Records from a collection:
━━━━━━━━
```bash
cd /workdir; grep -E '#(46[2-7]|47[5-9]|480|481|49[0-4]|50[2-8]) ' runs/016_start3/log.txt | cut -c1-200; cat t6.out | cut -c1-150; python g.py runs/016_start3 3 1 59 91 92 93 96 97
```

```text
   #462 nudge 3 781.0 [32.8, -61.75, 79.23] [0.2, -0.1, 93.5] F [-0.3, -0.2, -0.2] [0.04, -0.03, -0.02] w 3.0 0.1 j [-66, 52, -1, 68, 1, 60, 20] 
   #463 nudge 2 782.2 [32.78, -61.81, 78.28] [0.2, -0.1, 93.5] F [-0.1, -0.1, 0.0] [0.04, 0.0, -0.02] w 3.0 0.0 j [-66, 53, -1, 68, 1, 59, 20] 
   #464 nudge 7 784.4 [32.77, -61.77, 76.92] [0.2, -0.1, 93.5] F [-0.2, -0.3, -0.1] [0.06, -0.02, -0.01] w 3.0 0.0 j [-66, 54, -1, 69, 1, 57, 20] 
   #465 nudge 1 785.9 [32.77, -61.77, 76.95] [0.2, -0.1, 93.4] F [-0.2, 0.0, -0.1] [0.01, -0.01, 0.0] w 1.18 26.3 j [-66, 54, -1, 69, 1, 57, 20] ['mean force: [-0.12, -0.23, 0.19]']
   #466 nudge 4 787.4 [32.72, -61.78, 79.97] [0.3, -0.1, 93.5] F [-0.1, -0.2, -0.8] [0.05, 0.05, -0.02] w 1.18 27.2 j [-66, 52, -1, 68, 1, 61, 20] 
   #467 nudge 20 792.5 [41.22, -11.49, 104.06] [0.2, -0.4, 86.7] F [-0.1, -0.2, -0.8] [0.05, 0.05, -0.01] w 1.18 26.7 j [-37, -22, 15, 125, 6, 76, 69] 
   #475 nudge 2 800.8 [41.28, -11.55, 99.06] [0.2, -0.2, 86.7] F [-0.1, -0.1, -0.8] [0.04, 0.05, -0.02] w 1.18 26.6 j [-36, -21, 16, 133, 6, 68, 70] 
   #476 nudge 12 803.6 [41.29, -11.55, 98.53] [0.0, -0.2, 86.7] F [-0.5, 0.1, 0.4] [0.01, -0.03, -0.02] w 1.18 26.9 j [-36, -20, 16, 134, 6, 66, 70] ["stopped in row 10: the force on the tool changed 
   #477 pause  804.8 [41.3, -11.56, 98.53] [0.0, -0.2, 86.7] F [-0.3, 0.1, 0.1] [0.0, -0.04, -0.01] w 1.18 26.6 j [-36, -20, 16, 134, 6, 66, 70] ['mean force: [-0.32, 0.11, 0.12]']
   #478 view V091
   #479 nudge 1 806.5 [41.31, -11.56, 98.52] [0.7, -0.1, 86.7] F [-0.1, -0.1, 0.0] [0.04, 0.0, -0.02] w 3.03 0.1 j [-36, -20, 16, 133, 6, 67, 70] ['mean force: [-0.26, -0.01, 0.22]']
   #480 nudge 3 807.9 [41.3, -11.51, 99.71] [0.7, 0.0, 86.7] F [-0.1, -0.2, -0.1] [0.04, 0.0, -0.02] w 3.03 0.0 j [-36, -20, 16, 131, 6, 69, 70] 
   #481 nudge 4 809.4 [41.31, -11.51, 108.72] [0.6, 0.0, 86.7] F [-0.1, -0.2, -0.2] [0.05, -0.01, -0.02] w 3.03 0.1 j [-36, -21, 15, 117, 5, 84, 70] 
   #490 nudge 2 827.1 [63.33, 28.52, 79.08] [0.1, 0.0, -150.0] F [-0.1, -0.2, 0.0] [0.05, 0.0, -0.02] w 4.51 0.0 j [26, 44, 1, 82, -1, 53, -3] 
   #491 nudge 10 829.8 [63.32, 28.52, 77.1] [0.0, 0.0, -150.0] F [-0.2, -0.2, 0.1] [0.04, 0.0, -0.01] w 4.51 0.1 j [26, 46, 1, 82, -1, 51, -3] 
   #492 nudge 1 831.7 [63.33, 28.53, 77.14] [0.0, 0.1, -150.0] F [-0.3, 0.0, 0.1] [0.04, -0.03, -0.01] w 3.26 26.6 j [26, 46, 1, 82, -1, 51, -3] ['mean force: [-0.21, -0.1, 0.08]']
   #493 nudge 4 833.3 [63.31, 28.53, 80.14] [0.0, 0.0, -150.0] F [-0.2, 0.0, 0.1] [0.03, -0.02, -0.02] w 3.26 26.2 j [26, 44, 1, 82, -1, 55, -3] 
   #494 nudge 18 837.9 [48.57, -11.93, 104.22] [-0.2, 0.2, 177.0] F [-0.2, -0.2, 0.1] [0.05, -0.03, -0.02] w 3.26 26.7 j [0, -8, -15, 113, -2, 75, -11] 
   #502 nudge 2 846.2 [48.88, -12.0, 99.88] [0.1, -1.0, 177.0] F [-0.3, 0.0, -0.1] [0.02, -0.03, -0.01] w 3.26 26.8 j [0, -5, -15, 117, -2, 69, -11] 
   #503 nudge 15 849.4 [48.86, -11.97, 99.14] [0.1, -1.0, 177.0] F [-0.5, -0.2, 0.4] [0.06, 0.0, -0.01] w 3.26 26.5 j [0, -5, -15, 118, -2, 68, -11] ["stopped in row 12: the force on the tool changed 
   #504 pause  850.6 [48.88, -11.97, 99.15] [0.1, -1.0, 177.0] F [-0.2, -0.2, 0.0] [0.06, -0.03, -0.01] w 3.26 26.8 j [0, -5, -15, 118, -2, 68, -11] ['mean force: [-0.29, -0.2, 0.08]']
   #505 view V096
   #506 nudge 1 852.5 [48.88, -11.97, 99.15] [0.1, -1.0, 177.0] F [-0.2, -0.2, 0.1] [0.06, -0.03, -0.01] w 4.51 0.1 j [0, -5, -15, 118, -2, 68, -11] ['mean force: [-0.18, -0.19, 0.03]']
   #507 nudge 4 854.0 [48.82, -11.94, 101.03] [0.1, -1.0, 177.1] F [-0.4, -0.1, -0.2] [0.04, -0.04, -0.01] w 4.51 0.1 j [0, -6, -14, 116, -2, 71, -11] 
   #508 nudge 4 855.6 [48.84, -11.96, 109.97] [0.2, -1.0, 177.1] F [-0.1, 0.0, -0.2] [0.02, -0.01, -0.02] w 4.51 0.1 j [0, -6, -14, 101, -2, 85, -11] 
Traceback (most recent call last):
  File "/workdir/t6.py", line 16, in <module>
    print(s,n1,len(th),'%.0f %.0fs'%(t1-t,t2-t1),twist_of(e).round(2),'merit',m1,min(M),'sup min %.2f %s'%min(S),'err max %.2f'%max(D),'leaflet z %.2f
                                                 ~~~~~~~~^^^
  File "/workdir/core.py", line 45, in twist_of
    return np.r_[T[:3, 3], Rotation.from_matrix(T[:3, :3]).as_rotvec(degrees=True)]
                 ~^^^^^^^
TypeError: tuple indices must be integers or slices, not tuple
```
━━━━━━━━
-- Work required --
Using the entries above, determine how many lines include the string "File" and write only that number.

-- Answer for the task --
2